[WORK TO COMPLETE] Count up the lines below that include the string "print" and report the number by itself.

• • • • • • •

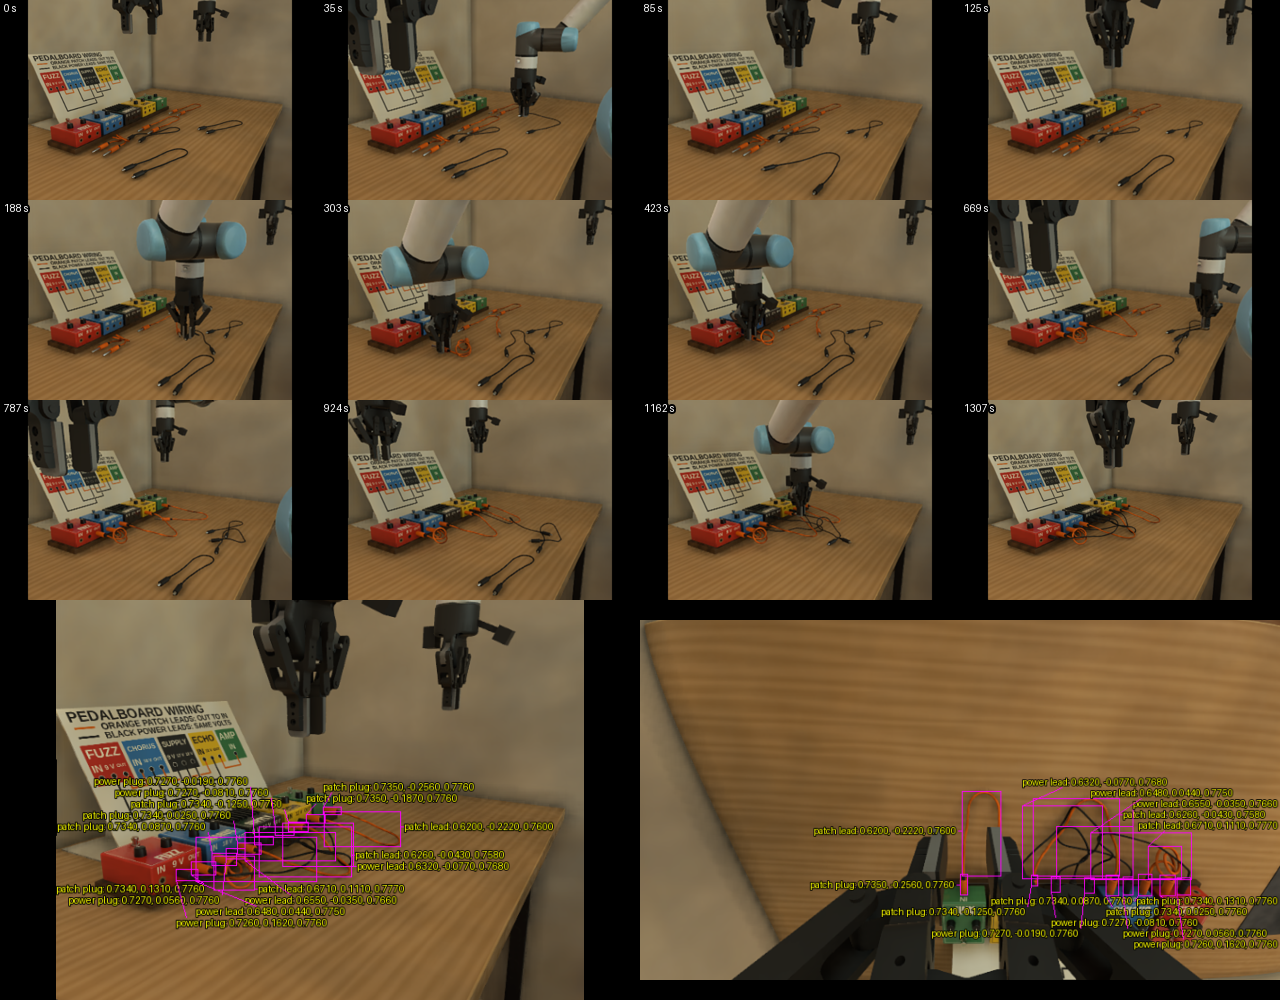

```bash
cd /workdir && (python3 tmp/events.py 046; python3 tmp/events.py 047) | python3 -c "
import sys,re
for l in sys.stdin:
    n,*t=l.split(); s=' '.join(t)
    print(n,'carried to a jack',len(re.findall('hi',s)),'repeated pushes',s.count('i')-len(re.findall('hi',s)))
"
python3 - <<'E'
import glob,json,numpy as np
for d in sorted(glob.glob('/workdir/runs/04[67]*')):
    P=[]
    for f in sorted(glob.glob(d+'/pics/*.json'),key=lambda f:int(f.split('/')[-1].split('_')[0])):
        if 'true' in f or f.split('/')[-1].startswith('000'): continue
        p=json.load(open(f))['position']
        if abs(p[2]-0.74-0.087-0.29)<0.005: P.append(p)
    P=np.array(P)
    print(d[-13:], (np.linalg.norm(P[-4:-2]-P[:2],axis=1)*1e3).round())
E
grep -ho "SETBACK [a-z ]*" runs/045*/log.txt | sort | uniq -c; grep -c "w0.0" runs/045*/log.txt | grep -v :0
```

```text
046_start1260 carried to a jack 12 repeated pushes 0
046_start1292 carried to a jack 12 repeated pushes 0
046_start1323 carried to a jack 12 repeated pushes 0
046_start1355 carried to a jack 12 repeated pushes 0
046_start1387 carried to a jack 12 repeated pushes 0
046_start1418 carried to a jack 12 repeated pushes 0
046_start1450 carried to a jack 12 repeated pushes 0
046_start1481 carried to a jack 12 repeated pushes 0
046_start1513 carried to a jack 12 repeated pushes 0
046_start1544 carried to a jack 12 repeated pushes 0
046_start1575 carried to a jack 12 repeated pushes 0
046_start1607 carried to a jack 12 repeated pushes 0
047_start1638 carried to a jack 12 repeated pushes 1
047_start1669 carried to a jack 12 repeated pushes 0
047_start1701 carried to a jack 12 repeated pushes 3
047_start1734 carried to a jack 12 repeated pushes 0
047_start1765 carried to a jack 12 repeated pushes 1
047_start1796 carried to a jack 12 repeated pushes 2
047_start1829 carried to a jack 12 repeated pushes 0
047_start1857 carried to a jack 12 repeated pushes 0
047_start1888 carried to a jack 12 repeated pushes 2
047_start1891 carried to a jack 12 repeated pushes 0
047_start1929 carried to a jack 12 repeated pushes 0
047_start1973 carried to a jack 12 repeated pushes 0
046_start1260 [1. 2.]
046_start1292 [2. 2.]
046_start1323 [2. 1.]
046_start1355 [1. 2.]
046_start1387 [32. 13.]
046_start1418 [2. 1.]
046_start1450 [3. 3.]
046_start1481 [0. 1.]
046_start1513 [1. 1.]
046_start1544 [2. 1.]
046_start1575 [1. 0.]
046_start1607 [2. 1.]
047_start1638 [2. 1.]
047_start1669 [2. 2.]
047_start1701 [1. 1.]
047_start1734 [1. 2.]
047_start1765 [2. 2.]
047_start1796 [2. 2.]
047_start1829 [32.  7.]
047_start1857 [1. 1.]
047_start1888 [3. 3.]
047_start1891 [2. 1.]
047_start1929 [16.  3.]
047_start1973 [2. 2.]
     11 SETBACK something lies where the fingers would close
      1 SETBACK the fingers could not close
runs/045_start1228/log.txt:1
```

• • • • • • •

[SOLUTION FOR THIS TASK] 2